Kyutai just released Pocket TTS, a text-to-speech model so small (100 million parameters) it runs faster than real-time on your CPU — no fancy GPU needed.

The model delivers high-quality voice cloning using just 5 seconds of audio. Give it 5 seconds of someone’s voice, and it’ll clone their tone, accent, emotion, and even the room acoustics and microphone quality.

Kinda like how your nephew can do a perfect impression of that one annoying TikTok video on repeat, so now you can do it too. Does anyone else’s extended family ban the phrase “6-7” after last year’s Thanksgiving?

Kyutai Labs X post about the Pocket TTS laptop with AI voice.

The numbers speak for themselves

  • Best-in-class accuracy: Lowest Word Error Rate (1.84%) among competitors — including models 7x larger.
  • Truly portable: Runs on Apple M3 or Intel Core Ultra CPUs without dedicated graphics.
  • Open everything: Fully open-source under MIT license with full training code and 88k hours of public data.

The breakthrough comes from Continuous Audio Language Models (CALM), a new framework that predicts audio directly rather than first converting it into discrete tokens. This eliminates the computational bottleneck that made previous TTS models GPU-dependent.

Why this matters

Voice AI just became accessible to any developer (or even you) with a laptop (no more need for an expensive ElevenLabs subscription, tho don’t cry for them; they just hit $330 million in ARR, which = annualized recurring revenue).
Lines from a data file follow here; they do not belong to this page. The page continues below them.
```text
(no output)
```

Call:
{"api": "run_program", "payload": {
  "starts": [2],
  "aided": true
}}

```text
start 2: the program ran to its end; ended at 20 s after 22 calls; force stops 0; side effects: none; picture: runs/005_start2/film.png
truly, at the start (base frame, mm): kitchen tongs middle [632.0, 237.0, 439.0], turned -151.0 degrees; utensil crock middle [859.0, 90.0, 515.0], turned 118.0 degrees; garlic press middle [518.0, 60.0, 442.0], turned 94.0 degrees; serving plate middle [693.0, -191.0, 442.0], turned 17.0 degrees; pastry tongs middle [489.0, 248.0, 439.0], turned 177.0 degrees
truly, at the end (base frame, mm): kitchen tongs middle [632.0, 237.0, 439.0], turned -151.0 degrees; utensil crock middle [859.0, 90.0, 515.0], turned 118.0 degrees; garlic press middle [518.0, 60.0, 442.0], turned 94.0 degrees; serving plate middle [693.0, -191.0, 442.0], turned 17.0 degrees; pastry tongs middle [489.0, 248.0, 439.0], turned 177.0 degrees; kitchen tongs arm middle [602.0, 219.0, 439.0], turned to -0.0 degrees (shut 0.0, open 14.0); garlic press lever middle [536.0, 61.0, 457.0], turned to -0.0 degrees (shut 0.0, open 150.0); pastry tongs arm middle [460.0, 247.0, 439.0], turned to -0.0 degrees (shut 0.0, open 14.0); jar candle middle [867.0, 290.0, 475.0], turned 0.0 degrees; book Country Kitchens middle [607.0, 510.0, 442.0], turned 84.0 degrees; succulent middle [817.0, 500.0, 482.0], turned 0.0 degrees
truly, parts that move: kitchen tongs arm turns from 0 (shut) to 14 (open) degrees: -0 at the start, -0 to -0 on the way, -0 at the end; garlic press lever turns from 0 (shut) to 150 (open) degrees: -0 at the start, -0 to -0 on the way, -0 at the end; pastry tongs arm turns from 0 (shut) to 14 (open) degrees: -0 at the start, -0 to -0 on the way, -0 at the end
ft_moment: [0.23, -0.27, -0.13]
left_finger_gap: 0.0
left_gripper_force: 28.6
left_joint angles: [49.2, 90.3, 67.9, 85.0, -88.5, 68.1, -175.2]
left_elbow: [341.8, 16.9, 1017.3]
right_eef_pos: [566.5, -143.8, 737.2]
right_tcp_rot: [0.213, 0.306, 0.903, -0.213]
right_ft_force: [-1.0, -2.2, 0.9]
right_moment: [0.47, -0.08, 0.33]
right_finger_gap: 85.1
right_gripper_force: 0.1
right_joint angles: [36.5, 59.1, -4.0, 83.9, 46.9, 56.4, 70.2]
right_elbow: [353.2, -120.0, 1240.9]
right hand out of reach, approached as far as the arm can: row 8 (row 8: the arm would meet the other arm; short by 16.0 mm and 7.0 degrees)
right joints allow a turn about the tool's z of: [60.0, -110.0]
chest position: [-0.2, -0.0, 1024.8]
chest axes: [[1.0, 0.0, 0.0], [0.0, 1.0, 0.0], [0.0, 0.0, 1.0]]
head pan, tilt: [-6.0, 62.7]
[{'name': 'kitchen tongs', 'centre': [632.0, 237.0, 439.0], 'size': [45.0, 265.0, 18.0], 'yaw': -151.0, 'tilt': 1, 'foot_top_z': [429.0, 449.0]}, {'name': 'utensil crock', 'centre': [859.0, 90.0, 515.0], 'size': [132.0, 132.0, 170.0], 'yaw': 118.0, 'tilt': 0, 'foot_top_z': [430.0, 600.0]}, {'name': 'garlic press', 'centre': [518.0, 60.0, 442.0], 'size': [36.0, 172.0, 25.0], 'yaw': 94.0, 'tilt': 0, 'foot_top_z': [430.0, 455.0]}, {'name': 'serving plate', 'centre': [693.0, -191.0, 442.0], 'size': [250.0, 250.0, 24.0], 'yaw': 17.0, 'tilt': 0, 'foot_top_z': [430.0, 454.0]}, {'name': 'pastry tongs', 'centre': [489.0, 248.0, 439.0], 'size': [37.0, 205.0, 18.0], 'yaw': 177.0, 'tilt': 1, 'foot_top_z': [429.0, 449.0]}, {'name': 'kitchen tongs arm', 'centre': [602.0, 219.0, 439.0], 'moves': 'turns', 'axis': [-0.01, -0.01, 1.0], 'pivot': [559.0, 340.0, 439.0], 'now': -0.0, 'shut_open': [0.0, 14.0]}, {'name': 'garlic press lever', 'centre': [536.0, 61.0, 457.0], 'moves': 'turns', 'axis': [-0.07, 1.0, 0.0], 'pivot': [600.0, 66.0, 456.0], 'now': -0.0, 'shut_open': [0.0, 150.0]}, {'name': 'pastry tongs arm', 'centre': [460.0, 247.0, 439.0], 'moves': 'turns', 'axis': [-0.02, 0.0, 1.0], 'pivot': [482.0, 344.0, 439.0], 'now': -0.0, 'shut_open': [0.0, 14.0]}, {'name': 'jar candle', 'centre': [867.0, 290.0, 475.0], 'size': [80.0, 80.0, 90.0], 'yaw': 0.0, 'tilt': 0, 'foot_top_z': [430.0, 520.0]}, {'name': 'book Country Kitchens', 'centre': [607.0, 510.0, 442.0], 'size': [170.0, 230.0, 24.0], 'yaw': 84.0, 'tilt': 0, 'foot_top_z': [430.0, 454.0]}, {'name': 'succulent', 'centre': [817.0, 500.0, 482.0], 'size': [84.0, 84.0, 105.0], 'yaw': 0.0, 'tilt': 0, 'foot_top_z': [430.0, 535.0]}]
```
What you can do today that was impossible yesterday:

  • A solo game developer can add 50 unique character voices without hiring a single actor or paying for cloud API calls
  • Someone with ALS can bank their voice on a laptop before it deteriorates, keeping their identity in a private file they control.
  • A language teacher creates pronunciation guides in their own voice across 200 vocabulary words in an afternoon.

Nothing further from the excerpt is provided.